As mentioned above, I’m already on board with his first thesis and have been for as long as I can remember. Status competition based on conspicuous consumption has always struck me as silly and wasteful. Done.
But while I understand his theoretical argument for a “progressive consumption tax,” and am mildly sympathetic in theory, I’m not convinced it would actually do much to solve the issue if implemented in an ideal manner, and in any real world situation it would actually open the door to even more rent-seeking as every purveyor of consumer goods would jockey to get their competitors’ goods taxed while exempting their own.
Meanwhile, there is a far more profound and satisfying way to address Frank’s concerns: The expansion of subcultures that do not participate in materialistic status competition. I’ve mentioned this path to Frank, and he agreed in a private communication that it is an important path, but I’ve not yet tried to convince him that it is a full-blown alternative to his consumption tax.
Frank came to his ideas after living simply in a poor nation and then realizing that he was just as happy without material possessions as he was with them. Of course, many of us have had this experience. In addition, I see Frank’s thesis as the natural projection of an academic: At universities status is determined more by scholarly success than by material possessions. Meanwhile, professors tend to be especially prone to despise business people who are, in general, more financially successful than are the professors. One could read Frank’s “progressive consumption tax” as a manifestation of Frank’s class interest as an academic.
But there are many communities with status hierarchies that are not determined strictly by material wealth, including some religious communities, some bohemian communities, indeed any group of human beings who judge human beings by something other than material wealth. I’ve lived most of my life among diverse manifestations of such communities, so much so that I’m always surprised by people who feel anxious about their status based on their relative lack of wealth.
And I find that as people who were previously anxious about their status due to a lack of relative wealth discover and are introduced into other communities with status hierarchies based on other criteria, they gradually become less anxious about it and often begin to compete based on the criteria for status in the new community (artistic or athletic excellence, religious purity or spiritual evolution, kindness and decency, intellectual ability, etc.)
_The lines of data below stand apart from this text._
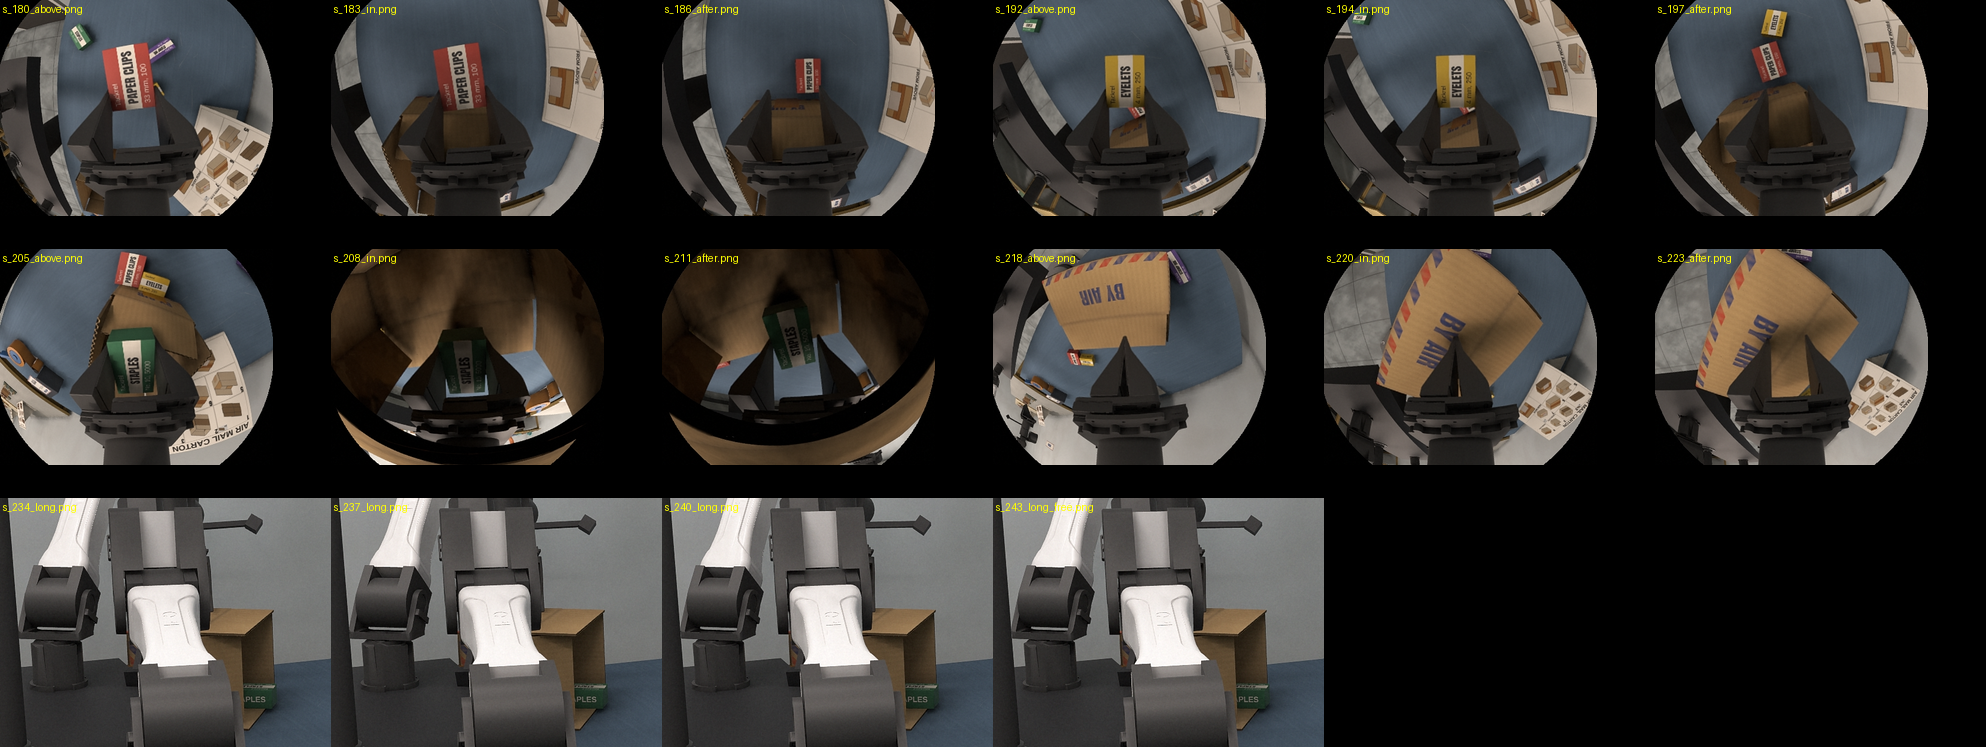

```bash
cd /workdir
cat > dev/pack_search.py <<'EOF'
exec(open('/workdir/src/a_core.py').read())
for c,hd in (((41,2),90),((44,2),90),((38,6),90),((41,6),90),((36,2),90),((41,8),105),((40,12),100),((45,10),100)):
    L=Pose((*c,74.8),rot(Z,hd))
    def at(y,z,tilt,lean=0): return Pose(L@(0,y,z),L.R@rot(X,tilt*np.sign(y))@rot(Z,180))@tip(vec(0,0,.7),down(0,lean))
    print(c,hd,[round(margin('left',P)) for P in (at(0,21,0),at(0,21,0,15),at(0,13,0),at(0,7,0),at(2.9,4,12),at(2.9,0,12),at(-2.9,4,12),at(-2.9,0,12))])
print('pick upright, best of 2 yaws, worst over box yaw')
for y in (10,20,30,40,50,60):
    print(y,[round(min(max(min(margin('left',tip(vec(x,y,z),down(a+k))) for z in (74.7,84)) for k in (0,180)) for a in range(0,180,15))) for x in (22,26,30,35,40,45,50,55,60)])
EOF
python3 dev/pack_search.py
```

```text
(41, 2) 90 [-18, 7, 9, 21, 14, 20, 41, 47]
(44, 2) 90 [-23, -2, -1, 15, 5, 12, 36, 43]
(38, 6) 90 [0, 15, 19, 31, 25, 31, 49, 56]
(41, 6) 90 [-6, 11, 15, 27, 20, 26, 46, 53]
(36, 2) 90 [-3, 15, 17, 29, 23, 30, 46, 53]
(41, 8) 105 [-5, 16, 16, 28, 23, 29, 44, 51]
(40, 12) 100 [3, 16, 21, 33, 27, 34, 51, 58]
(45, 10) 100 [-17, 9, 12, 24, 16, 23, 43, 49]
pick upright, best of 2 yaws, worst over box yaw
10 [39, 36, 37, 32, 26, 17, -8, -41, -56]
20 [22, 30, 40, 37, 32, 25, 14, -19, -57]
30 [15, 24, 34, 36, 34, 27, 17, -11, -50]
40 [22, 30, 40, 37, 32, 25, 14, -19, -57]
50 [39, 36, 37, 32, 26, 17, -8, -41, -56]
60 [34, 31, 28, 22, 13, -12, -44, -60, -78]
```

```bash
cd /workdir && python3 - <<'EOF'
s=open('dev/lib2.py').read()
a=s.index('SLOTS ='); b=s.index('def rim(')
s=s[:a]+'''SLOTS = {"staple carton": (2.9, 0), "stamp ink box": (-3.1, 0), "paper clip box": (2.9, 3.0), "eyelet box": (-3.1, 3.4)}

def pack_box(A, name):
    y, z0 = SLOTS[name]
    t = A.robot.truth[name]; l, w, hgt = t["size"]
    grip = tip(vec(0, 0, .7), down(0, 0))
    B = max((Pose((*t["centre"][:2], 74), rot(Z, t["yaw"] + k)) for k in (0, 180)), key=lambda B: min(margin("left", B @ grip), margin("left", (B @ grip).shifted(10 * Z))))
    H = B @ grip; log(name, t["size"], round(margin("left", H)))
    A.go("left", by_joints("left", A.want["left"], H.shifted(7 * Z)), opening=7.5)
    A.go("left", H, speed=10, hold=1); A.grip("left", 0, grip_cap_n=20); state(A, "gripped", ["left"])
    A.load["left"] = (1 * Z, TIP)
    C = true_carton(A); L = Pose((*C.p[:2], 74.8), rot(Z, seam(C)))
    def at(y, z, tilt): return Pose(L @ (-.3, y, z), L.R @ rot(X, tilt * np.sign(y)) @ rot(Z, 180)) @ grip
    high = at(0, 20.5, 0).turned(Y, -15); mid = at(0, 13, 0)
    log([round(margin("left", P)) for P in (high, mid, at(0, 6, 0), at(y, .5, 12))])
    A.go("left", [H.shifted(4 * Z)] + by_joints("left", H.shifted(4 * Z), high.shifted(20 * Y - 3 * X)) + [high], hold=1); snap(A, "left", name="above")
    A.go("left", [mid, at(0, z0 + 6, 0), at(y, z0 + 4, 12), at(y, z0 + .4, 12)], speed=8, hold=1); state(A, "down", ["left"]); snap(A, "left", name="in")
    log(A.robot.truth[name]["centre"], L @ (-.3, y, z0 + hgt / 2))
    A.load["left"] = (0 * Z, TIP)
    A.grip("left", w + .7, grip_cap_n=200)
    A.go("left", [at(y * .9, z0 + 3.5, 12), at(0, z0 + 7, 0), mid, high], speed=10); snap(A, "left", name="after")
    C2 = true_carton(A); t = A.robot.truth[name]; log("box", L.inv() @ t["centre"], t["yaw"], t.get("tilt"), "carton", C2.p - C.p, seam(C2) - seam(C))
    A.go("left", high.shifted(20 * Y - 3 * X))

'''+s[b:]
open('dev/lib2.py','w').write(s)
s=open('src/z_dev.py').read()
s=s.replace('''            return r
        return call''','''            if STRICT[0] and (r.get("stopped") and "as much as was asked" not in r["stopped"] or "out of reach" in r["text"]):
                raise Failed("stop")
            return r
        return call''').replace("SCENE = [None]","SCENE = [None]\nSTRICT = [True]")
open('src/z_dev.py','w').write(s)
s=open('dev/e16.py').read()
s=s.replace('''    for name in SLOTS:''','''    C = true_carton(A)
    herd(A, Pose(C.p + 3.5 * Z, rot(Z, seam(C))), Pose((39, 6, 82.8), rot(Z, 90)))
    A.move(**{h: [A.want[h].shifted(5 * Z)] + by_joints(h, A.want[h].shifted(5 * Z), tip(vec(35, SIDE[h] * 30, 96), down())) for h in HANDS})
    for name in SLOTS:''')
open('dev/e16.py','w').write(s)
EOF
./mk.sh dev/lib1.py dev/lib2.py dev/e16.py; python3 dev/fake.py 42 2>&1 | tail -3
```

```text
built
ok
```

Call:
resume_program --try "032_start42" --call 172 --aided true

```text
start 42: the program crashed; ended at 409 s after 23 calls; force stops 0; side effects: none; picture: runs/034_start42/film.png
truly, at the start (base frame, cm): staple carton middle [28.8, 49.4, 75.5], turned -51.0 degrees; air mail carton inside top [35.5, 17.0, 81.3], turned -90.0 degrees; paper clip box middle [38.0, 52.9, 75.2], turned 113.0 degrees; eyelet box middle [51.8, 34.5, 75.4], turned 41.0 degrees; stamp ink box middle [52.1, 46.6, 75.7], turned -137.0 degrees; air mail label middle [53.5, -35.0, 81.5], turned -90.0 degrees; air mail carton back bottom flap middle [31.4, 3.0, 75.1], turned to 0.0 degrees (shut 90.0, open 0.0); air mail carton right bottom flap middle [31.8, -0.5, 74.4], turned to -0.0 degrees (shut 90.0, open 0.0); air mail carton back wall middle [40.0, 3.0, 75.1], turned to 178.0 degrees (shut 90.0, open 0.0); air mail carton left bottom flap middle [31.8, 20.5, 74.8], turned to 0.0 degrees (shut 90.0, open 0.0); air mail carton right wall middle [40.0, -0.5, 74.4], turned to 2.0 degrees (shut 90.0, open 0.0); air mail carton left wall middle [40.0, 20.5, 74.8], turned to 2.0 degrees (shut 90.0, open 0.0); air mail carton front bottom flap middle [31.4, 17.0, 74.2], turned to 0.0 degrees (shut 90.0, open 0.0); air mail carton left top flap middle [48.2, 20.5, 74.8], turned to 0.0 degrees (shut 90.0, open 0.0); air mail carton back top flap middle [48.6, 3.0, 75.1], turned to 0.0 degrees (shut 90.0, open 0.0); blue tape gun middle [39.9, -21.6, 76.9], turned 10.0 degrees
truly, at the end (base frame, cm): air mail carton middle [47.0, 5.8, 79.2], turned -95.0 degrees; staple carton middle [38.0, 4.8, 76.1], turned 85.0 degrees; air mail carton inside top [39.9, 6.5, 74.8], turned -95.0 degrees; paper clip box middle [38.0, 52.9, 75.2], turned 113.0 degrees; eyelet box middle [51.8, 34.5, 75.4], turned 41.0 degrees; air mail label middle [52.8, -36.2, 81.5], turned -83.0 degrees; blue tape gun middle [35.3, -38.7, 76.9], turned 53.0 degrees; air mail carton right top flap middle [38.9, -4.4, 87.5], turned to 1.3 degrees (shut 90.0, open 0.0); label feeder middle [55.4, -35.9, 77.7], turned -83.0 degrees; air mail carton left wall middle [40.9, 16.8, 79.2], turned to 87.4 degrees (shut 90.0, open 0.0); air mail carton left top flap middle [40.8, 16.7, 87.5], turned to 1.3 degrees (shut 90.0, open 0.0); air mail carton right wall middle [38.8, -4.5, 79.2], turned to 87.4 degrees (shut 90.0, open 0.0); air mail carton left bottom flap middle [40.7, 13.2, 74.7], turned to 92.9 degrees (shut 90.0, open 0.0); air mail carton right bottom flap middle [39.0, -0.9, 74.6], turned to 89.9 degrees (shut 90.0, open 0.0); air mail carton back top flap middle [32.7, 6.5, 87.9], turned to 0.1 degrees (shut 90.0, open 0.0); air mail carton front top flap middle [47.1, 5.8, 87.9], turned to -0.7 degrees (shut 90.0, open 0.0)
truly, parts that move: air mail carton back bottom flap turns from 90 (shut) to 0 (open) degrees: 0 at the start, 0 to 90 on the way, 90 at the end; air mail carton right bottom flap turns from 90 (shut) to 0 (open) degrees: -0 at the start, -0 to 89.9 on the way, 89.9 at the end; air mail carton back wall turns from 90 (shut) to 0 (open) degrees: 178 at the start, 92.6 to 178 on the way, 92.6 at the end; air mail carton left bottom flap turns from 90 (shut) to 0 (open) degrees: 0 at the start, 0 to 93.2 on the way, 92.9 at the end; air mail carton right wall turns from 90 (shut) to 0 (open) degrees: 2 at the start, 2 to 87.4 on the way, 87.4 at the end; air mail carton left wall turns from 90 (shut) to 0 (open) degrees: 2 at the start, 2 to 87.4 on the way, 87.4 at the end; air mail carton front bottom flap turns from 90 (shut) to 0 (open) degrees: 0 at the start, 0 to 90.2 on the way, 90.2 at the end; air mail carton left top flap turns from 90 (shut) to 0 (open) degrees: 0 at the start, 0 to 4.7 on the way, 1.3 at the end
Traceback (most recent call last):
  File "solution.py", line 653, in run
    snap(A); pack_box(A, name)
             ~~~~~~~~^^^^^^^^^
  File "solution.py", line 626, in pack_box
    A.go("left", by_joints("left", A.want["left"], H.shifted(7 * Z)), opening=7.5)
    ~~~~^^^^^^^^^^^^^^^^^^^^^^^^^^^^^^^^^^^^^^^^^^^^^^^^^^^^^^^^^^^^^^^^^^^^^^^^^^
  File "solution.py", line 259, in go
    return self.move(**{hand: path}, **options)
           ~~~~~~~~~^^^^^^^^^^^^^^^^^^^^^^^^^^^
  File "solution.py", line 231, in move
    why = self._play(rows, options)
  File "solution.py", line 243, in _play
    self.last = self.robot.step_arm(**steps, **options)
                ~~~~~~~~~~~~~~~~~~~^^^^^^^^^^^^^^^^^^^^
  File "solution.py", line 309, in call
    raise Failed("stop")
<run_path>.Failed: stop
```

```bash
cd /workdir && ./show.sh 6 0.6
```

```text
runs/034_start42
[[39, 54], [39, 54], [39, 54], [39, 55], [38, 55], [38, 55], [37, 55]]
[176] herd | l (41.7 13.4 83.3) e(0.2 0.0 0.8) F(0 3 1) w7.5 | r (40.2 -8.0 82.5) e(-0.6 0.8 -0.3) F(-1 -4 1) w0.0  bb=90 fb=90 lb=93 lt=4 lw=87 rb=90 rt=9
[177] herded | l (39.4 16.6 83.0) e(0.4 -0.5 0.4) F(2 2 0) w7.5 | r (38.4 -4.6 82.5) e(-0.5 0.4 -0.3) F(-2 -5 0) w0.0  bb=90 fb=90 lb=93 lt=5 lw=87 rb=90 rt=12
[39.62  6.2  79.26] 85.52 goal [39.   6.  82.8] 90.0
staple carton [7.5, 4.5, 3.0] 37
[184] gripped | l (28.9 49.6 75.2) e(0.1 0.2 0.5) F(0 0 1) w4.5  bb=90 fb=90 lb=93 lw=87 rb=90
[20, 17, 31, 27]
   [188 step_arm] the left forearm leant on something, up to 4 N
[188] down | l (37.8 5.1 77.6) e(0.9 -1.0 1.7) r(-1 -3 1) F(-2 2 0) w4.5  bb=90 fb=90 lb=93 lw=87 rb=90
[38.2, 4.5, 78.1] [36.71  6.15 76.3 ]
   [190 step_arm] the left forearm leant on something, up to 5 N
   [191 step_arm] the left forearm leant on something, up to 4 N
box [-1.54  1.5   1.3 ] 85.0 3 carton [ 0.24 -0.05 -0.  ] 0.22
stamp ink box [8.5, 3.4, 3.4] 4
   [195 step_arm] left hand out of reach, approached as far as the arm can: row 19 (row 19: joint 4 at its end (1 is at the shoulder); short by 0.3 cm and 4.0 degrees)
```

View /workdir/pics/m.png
The most formative years for our identity typically take place within schools and universities, from the age of four or so to the age of twenty or more). All of the educational institutions that I’ve loved or created have been communities where material status hierarchies were not primary. In my experience, when one starts a school and is able to hire, fire, and promote faculty based on their commitment to the vision and mission of the school (including the distinctive criteria for status as defined by the school), then one can create a community in which the young people do not develop identities based primarily on material status. While some of them may become addicted to material status competition when they leave the community, others stay attached to the extended community and its norms. Even those who leave to join the “rat race,” so to speak, know of an alternative moral universe, and often return.
But in order to create these communities, educators need significantly more educational freedom than is possible in government schools. If we had a system of tuition tax credits with minimal constraints on the content of “schooling,” we would see a steady growth in various forms of schooling that provided young people with not only the ability to get a good job (nothing said here should imply that we should not educate young people to earn as much as they please), but with a sense of confidence and personal purpose that will increase their lifelong happiness – and decrease the extent to which they are vulnerable to shallow status competitions that may not be in their best interest, whether those status competitions are based on binge drinking, thuggish gang behavior, outrageous sexual promiscuity, conspicuous consumption, or whatever.
Thus I am a “rational libertarian” who shares Frank’s concerns but who believes that markets in education and community are crucial for addressing those concerns. As Arnold Kling likes to say, “Markets fail. Use more markets.” Frank is identifying a legitimate case of market failure. This is precisely why we need far more autonomy in creating educational communities – and ultimately in creating full-blown human communities with distinctive rules that support distinctive status hierarchies.